This month—in time for International Women’s Day and Women’s History Month—author, activist, and former First Daughter Chelsea Clinton is embarking on a national tour in honor of her new picture book, She Persisted Around the World: 13 Women Who Changed History.
The book, which was released on March 6 by Penguin’s Philomel imprint, is a companion to Clinton’s bestselling 2017 picture book She Persisted: 13 American Women Who Changed the World. The new book comes less than 10 months after last May’s publication of She Persisted. Alexandra Boiger, who illustrated the first book in the series, provided the artwork.
The title and refrain of both books reference Senate Majority Leader Mitch McConnell’s censure of Senator Elizabeth Warren—“She was warned. Nevertheless, she persisted”—when she tried to read Coretta Scott King’s words on the floor of the Senate, during the 2017 confirmation hearings for Attorney General Jeff Sessions. The critique has become a feminist rallying cry, and the inspiration for Clinton’s collective biographies.

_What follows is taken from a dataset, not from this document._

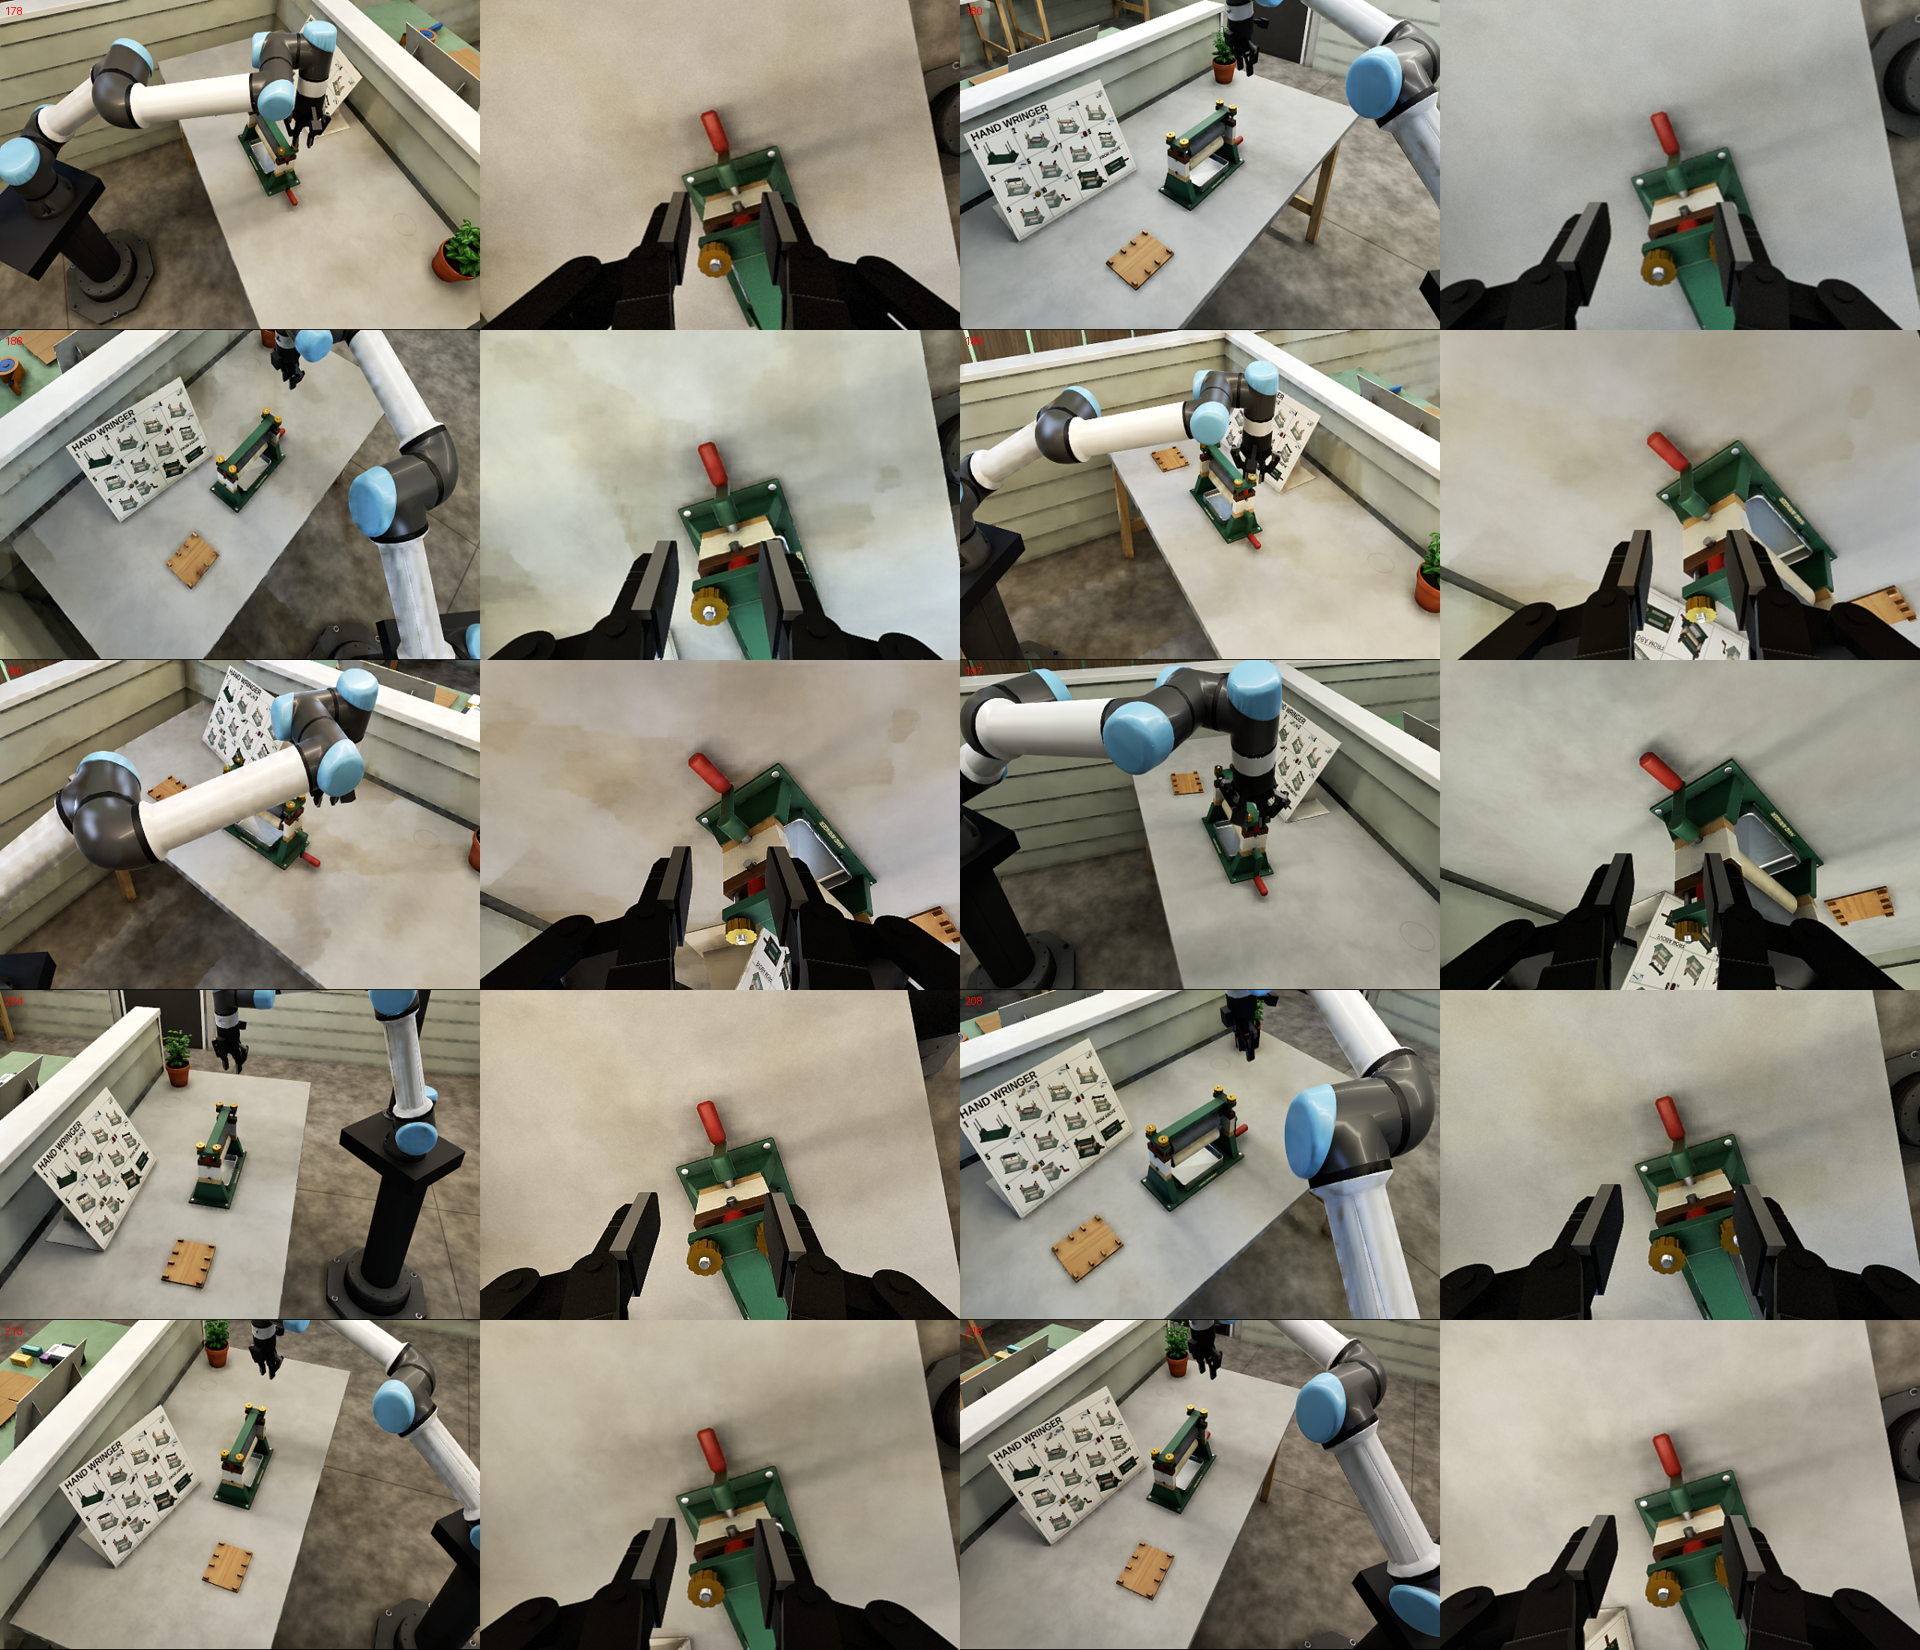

In She Persisted Around the World, the author commemorates 13 women, some well-known and others less widely recognized, who overcame adversity and whose work has had a global impact: Marie Curie, Sor Juana Inés de la Cruz, Viola Desmond, Sissi Lima do Amor, Leymah Gbowee, Caroline Herschel, Wangari Maathai, Aisha Rateb, J.K. Rowling, Kate Sheppard, Yuan Yuan Tan, Mary Verghese, and Malala Yousafzai. Each of the subjects is featured in a single spread, presenting her biography and achievements, a watercolor and ink portrait, and an accompanying quotation from the spotlighted woman.
During a sold-out appearance at New York’s Brooklyn Public Library on March 11, where Clinton was joined by illustrator Boiger and the book’s editor, Jill Santopolo, Clinton gave a reading and discussed the collaborative process. She explained that the 13 women profiled in the first book included “all women I feel a direct connection to. I remember when they first inspired me.” She cited personal heroes such as Ruby Bridges and Claudette Colvin. While putting together the roster of women for the second book, however, Clinton said, “I also knew there were so many stories I didn’t know.” Clinton stated that she and Santopolo “actively solicited” suggestions from their peers of trailblazing females. “Thankfully we were inundated with stories. We learned so much,” she said. While making their selections for the book, she said, “We wanted a real diversity across time, geography, and field of achievement.”
In an interview with PW prior to the event, Clinton described the positive reactions, from both children and parents, to the previous book, and the impetus for creating the sequel. “I was so struck by the number of young readers, and also not so young readers, who came up to me at events, or on the subway... telling me how much they appreciated learning stories that they hadn’t heard before or known before—and how inspired they were by these women,” she said. “That was so affirming to me, and I thought, ‘We need to tell even more stories of remarkable women, and really women from around the world, who have positively changed the course of history.’ ”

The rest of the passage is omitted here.